Bu gelişmeleri yalnızca bir çatışma değil, bir küresel pozisyon alma hamlesi olarak da okumak gerekir. İran, saldırısıyla sadece İsrail’i değil, tüm dünyayı hedefliyor aslında...

 “Sessiz kalırsanız, biz konuşuruz.”

Bu duruş, bölgesel güç dengesine meydan okuyor. Öte yandan İsrail ise saldırının ardından Batılı destekçilerini hemen arkasına alarak bir "ittifak PR’ı" yarattı:

“Biz değil, bize saldırdılar.”

Her iki taraf da haklı olmaktan çok, haklı görünmeye çalışıyor.
Ve burada savaş alanı, medyadan daha geniş değil.

Gece gelen bombalar fiziksel yıkımın ötesinde psikolojik caydırıcılık

İran’ın İsrail’e karşı yürüttüğü saldırıların önemli bir kısmı gece saatlerinde gerçekleştiriliyor. Bu zamanlama tesadüf değil.

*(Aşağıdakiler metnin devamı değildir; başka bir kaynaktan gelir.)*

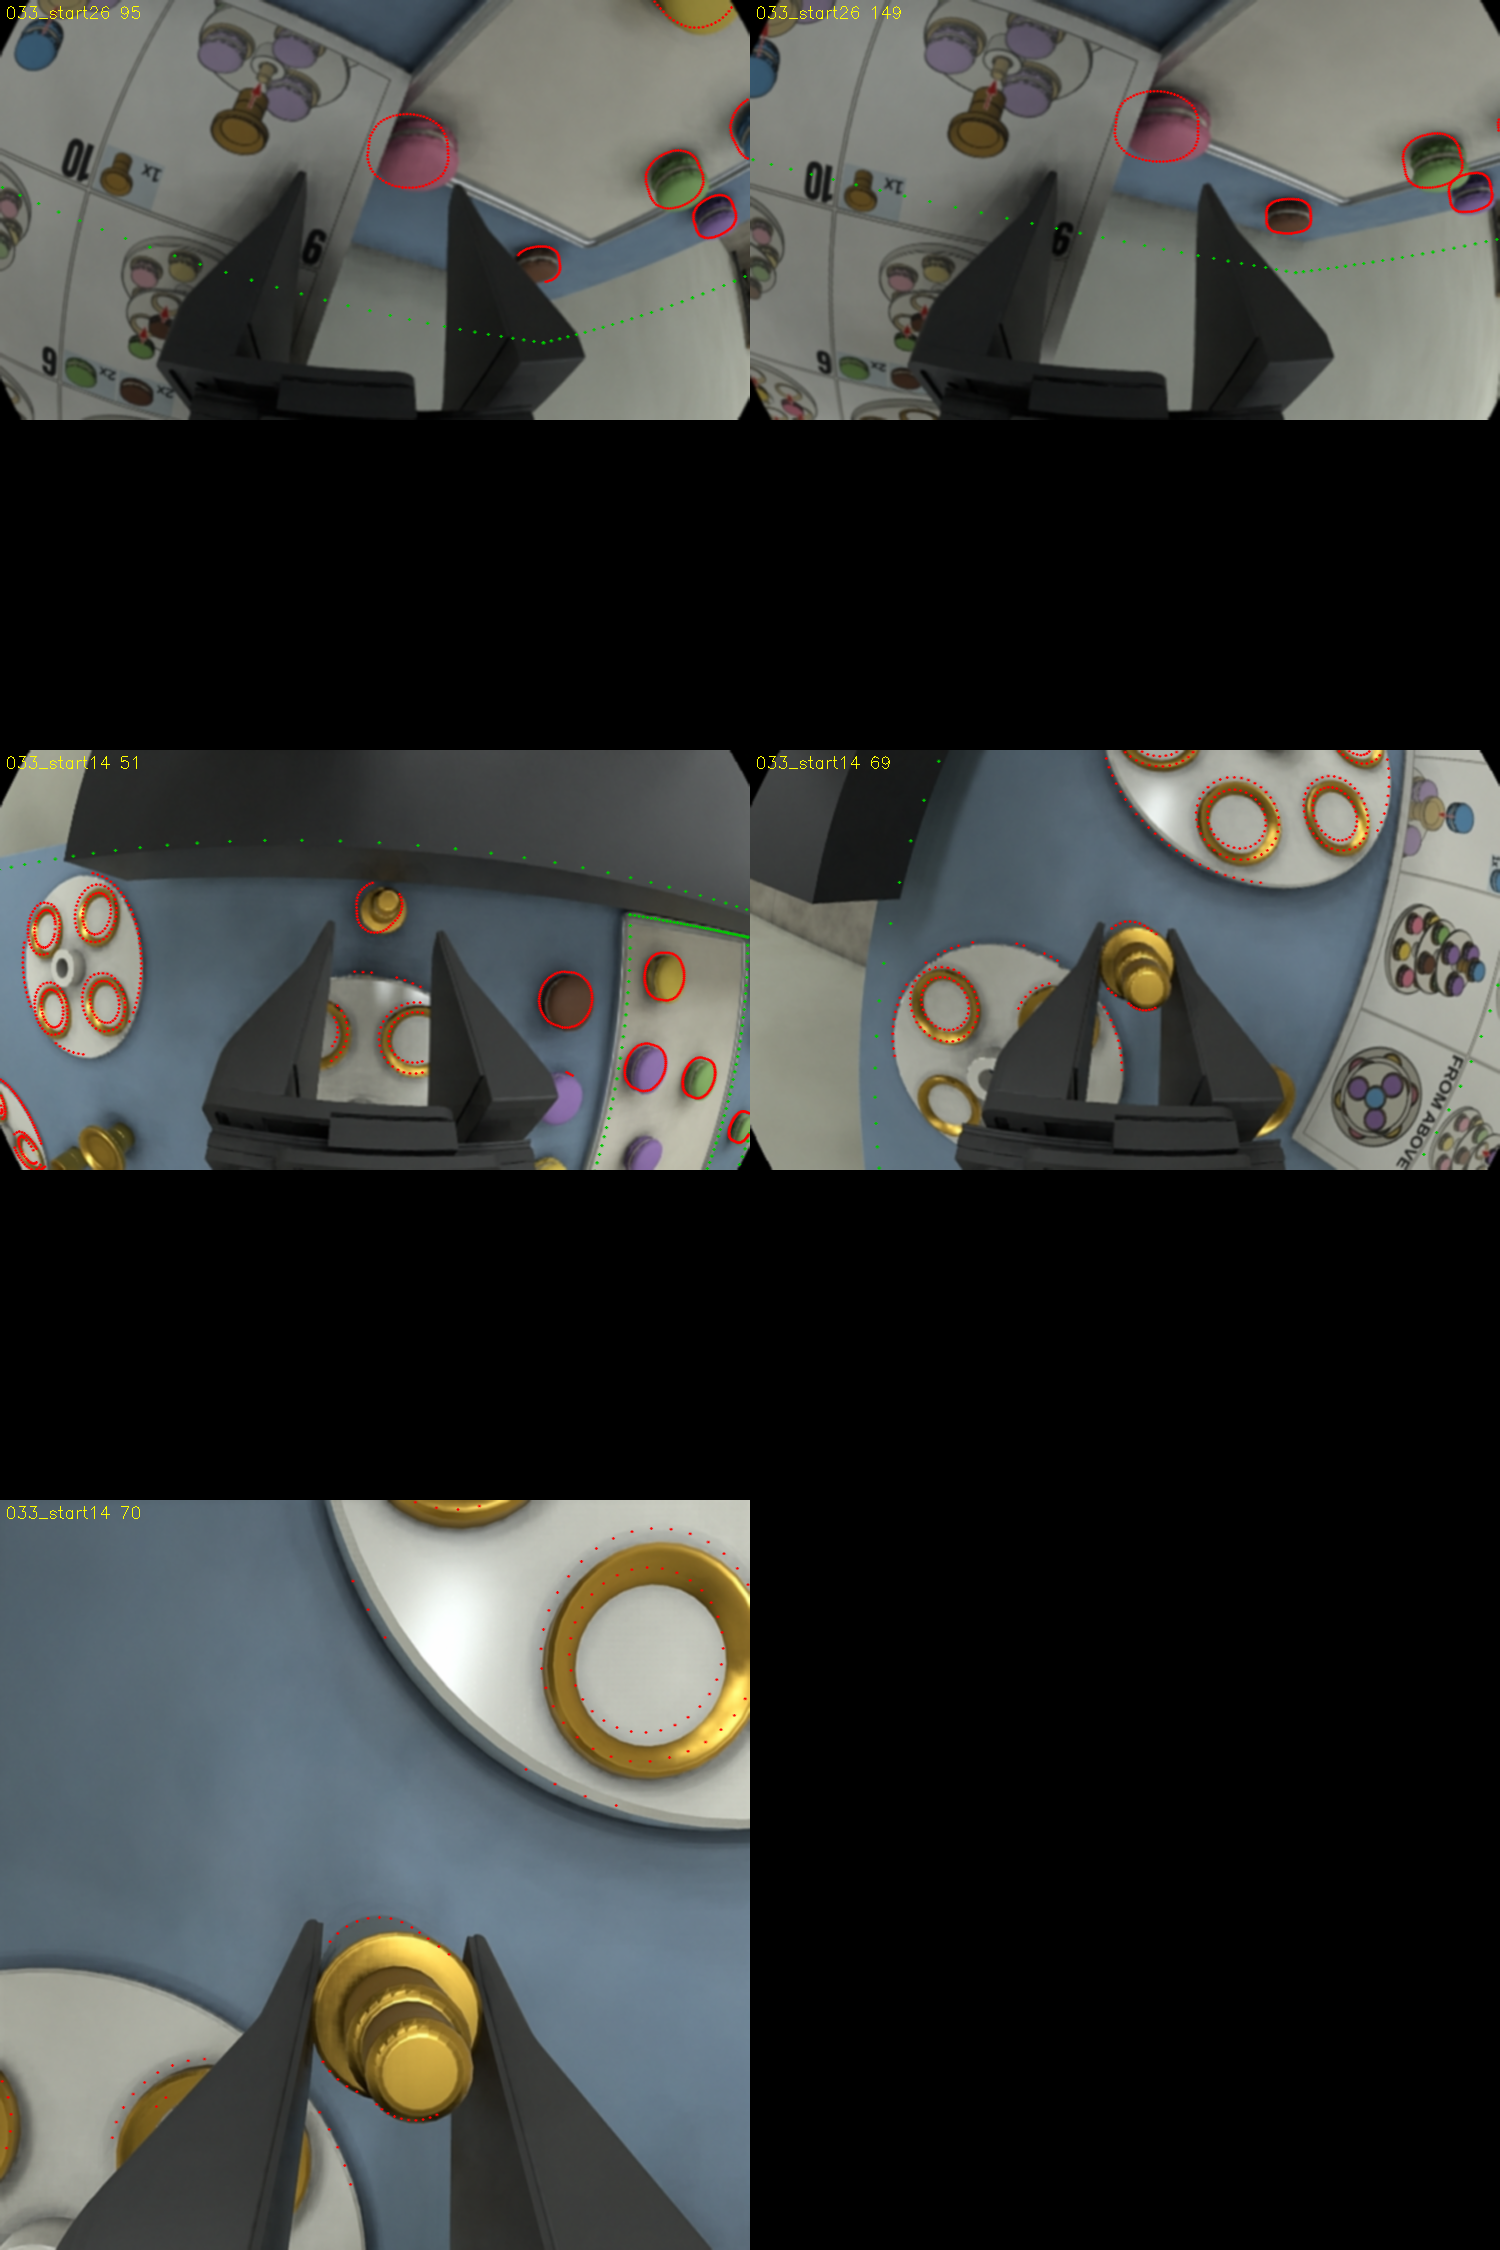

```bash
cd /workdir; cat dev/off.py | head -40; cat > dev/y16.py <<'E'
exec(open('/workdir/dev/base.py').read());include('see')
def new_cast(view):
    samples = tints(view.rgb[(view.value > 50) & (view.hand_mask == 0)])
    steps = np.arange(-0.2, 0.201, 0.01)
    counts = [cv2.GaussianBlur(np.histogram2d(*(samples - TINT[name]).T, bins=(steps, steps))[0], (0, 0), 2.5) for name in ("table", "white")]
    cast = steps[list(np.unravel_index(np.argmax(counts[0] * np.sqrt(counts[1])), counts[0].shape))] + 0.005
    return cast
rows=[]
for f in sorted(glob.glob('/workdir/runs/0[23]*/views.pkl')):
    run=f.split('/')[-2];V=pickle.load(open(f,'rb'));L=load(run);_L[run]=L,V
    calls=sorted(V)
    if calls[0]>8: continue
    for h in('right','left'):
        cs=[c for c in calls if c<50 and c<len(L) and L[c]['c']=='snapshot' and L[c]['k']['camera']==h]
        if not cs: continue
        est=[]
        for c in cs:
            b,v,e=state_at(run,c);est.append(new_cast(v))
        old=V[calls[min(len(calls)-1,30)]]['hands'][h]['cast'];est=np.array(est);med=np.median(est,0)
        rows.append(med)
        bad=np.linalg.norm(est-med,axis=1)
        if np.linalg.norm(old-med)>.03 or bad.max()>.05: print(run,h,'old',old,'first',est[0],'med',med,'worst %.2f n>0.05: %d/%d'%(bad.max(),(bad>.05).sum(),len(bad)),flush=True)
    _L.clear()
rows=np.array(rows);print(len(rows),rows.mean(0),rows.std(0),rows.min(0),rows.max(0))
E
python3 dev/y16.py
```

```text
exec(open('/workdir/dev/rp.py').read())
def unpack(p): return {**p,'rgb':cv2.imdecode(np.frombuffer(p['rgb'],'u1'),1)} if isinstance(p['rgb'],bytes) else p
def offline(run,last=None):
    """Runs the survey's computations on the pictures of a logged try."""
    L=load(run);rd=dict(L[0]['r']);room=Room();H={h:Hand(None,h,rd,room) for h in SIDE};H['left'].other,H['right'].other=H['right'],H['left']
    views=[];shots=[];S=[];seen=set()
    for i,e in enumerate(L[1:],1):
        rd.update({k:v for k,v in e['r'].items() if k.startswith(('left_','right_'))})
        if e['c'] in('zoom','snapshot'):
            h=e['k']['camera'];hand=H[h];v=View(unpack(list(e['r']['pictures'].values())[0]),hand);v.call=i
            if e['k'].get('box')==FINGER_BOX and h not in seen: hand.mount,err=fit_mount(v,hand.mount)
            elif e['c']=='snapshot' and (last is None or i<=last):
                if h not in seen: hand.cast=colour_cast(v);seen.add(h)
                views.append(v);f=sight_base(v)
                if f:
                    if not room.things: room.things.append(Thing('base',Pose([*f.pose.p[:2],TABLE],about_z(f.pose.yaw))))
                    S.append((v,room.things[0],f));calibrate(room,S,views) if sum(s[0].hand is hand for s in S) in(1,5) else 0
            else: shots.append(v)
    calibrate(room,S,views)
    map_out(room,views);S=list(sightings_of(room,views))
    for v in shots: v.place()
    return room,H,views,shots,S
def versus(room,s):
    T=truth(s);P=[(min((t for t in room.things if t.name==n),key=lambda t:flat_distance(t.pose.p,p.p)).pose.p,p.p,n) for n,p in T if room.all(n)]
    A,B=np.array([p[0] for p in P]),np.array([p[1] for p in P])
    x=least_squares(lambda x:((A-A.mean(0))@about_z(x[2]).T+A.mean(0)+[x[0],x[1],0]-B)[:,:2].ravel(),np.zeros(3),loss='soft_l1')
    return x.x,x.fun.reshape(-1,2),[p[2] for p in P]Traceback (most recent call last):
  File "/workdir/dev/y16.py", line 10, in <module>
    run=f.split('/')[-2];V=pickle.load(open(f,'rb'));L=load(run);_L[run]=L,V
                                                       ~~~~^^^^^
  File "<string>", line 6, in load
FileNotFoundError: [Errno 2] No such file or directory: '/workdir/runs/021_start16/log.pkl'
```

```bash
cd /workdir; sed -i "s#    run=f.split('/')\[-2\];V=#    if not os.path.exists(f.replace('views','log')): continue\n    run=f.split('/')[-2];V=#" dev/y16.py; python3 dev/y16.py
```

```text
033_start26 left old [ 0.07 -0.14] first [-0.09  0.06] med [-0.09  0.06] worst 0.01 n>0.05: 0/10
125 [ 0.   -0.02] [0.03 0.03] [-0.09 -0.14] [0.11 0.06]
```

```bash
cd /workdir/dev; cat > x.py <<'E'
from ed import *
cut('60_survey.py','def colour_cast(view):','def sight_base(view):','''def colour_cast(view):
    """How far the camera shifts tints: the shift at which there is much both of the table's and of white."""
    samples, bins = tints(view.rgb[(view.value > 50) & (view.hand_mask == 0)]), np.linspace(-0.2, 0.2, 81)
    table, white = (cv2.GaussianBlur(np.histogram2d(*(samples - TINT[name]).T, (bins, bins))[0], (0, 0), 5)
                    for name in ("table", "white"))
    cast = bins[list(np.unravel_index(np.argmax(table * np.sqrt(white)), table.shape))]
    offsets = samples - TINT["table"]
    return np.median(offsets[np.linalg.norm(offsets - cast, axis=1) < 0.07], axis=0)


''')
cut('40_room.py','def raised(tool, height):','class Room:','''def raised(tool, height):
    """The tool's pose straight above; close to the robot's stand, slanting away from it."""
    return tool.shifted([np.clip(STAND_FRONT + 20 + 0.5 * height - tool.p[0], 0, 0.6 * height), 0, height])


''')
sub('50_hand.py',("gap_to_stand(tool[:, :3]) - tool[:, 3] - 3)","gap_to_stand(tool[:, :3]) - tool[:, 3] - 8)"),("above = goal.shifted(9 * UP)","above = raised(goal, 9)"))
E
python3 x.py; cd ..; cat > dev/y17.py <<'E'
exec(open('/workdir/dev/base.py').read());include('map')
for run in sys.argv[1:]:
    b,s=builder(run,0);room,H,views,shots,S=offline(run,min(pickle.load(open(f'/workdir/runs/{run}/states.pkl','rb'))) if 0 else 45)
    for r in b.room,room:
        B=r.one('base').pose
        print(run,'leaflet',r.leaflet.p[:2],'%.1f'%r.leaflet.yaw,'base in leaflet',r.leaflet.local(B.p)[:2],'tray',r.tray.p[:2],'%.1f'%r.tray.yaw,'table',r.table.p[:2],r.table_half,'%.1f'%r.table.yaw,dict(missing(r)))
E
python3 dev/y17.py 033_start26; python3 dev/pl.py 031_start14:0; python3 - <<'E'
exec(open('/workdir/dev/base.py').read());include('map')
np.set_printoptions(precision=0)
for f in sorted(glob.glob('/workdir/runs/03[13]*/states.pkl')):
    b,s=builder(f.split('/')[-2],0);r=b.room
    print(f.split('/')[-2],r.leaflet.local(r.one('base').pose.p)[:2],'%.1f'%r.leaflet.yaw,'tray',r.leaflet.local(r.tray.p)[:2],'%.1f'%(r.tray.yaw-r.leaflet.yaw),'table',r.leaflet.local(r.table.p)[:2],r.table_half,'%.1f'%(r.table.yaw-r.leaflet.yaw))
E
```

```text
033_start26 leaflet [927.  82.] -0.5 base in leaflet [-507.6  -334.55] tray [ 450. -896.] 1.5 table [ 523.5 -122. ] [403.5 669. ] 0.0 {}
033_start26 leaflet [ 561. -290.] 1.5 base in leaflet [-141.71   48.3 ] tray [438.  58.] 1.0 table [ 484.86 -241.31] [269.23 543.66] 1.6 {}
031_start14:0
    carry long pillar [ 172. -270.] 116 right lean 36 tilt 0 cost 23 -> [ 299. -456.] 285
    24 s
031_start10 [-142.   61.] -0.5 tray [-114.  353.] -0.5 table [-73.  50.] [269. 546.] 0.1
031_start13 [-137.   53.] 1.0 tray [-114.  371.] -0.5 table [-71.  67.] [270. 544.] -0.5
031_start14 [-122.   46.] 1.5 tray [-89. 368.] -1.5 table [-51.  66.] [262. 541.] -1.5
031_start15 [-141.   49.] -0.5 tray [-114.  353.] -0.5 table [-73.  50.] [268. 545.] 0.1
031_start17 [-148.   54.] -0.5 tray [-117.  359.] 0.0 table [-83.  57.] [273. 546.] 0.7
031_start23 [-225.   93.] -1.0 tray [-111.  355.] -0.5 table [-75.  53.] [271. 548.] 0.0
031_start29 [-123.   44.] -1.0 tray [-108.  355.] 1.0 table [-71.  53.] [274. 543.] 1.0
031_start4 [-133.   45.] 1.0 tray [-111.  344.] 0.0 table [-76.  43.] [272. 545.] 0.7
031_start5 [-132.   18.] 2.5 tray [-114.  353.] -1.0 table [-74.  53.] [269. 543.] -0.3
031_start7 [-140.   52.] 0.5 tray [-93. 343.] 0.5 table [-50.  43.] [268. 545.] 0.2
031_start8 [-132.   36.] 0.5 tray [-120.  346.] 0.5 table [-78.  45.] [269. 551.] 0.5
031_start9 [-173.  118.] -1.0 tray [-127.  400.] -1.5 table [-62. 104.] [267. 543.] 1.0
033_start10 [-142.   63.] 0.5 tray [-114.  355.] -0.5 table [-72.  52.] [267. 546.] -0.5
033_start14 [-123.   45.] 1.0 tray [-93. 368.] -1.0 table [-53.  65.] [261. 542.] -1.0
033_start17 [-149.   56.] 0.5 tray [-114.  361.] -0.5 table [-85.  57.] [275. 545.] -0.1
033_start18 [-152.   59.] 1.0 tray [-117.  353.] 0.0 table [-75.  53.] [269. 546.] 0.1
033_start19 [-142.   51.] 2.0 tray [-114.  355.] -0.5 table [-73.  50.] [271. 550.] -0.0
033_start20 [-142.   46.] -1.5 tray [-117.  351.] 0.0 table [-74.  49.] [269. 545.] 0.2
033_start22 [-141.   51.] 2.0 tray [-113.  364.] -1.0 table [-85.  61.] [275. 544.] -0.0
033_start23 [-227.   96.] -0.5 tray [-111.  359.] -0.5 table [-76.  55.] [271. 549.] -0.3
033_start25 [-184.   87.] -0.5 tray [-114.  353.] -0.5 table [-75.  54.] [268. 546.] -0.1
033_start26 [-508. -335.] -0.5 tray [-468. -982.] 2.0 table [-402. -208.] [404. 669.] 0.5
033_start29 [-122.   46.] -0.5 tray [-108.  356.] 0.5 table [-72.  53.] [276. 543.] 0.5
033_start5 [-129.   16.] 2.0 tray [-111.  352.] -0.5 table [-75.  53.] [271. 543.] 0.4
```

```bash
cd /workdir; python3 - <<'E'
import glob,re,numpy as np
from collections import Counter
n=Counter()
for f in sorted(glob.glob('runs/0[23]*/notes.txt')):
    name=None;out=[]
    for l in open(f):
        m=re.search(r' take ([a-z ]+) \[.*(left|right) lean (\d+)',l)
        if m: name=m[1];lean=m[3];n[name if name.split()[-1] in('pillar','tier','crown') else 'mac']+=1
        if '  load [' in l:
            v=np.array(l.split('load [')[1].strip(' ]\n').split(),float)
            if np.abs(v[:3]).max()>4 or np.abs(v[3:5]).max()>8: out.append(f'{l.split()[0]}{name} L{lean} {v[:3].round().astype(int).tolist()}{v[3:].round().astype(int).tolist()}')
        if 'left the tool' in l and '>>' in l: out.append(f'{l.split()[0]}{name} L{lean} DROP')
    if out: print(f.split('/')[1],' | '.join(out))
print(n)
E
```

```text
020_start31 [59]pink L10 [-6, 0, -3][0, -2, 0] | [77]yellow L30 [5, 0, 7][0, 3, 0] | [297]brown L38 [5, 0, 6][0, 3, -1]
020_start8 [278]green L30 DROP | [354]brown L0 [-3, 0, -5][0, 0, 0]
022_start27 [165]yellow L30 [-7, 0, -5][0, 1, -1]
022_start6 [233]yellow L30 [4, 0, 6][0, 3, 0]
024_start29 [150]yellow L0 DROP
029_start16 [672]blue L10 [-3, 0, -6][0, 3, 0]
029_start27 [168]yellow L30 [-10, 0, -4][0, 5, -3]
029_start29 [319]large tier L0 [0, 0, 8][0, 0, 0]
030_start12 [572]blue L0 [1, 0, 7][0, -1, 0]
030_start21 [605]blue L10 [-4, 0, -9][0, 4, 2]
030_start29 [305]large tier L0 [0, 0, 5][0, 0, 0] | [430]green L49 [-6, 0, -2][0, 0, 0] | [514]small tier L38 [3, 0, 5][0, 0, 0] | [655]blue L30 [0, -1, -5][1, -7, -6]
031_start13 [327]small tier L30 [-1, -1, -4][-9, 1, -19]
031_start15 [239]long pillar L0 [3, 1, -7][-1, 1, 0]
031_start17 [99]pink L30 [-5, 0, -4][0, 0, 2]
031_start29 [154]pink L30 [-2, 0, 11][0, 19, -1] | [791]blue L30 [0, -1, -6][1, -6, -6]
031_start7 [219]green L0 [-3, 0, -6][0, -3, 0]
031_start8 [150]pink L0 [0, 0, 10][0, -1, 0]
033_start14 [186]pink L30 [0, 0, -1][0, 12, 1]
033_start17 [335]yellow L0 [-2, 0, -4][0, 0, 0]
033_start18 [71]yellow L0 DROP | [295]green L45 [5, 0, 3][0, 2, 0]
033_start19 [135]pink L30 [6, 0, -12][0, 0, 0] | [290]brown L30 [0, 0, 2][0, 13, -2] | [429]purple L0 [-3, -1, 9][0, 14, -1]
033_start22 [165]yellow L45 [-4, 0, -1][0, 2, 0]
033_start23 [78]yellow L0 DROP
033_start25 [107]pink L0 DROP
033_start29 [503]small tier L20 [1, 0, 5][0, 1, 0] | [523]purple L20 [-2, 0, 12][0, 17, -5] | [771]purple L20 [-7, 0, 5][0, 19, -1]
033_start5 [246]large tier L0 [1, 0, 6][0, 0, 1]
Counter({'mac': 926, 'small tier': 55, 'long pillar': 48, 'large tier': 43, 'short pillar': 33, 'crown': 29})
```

Gece bombardımanı, yalnızca fiziki hasar yaratmakla kalmaz; aynı zamanda halkın en savunmasız anına, uykusuna, güven duygusuna yönelmiş bir stratejik darbedir. Savaş tarihinde gecenin bir “karanlık örtü” değil, bir “iletişim dili” olarak kullanıldığını sıkça görürüz. İran da bu dili çok bilinçli biçimde kuruyor. Gece saldırısıyla verilen mesaj açıktır:

“Sizi gündüz olduğu kadar gecede de gözetliyoruz. Artık hiçbir saat güvenli değil.”

Bu strateji, caydırıcılığı yalnızca silah üzerinden değil, güvenlik algısını da çökertmek üzerine kurulmuştur. Gece, artık sadece karanlık değil; bir PR stratejisi, psikolojik alan savaşı ve sembolik üstünlük çabasıdır.

Savaştan sonra kalan ...İmajın kurgusu

Bugünün çatışmaları yalnızca sınır çizmez, algı çizer. İran ve İsrail gibi devletlerin geleceği, artık sadece attıkları füzelerle değil; hangi stratejik dili ne kadar sürdürülebilir kıldıklarıyla şekillenecek. Çünkü uluslararası arenada kalıcı olan güç değil, o gücün nasıl anlatıldığıdır.